Die Küsnachter Post

Für die regelmäßige Verbindung zwischen Küsnacht und der Stadt sorgte schon im 17. Jahrhundert das «Määrtschiff». Es fuhr jeden Freitag von Rapperswil nach Zürich und besaß einen speziellen Schiffskasten für den Transport von Paketen und Briefschaften. Man ruderte immer hart dem Ufer entlang, weil man hier sicherer vor dem Sturm war. Zugleich konnte man Ausschau halten, ob nicht auf einem Landungspfahl ein «Mässli Wii» bereitstand zum Zeichen, dass jemand einen Botendienst wünsche. Wegen mancher «Seegfröörni» musste der Schiffsverkehr für Wochen eingestellt und die Waren mit Wagen auf den engen Landstrassen oder auf dem gefrorenen See befördert werden. Seit Beginn des 17. Jahrhunderts verkehrten an bestimmten Wochentagen sogenannte «Ordinary-Schiffe» nach einem festen Fahrplan. Als Umschlagplatz für Güter diente in Küsnacht die Zehntenhabe.


Neben dem «Määrtschiff» besorgten Zürichboten sowohl zu Lande wie zu Wasser den Waren- und Postaustausch zwischen Küsnacht und der Stadt. Um die Mitte des 19. Jahrhunderts verkehrte als Bote auf dem Wasserweg ein Schiffer Frymann.

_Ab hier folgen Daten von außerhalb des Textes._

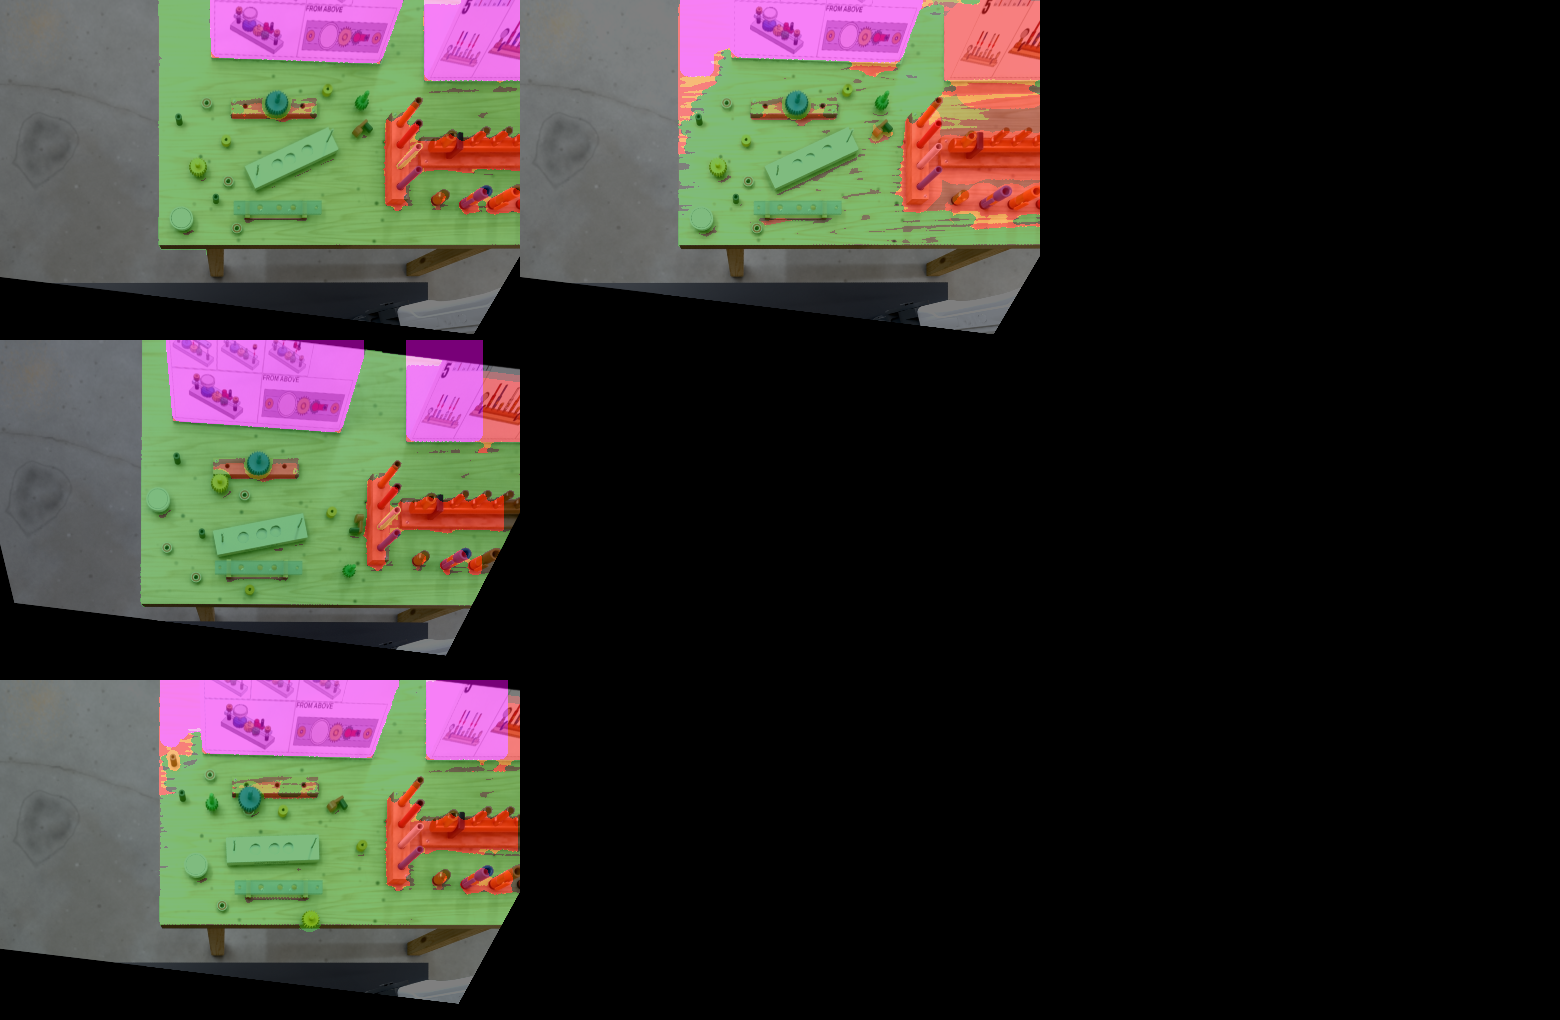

Den Botendienst zu Lande sollen im letzten Jahrhundert folgende vom Gemeinderat autorisierte Zürichboten besorgt haben: bis 1809 ein Jakob Trüb, dann ein Jakob Schoch und vor 1835 ein gewisser Trümpler, der für seine Botengänge einen Handwagen, dann auch einen Bogenwagen mit Hundegespann benützte. Nach 1835 war Johann Jakob Gimpert, der Vater der späteren Mechaniker Gebrüder Gimpert, mit diesem Amt betraut und ab 1854 der Spezereihändler Heinrich Gimpert; zuletzt fuhr dieser sogar mit dreispännigem Pferdegespann zur Stadt. Als letzter Bote übernahm Rudolf Gimpert 1898 das Geschäft von seinem Vater, wobei dieser freie Botendienst mit der offiziellen Post nichts mehr zu tun hatte.

An Transportgütern zur Stadt finden wir Hohrücken und Tierhäute, sowie Fässchen und Korbflaschen mit Wein, Most und Schnäpsen.

Aus der Stadt wurden mitgebracht: Medikamente und Drogen für die Chirurgen und später auch für die Drogerie Schnider an der Fähnlibrunnenstrasse, Bücher und Lehrmittel für das Seminar aus den Buchhandlungen Schulthess und Beer, die Lesemappe für die Mitglieder des Lesezirkels Hottingen und an privaten Aufträgen vieles andere mehr. Mangels genügenden Futters für die beiden Pferde kaufte der Bote Rudolf Gimpert während des Ersten Weltkrieges ein Elektromobil. Der Standplatz in der Stadt befand sich für die Zürichboten vom See beim Münsterhof.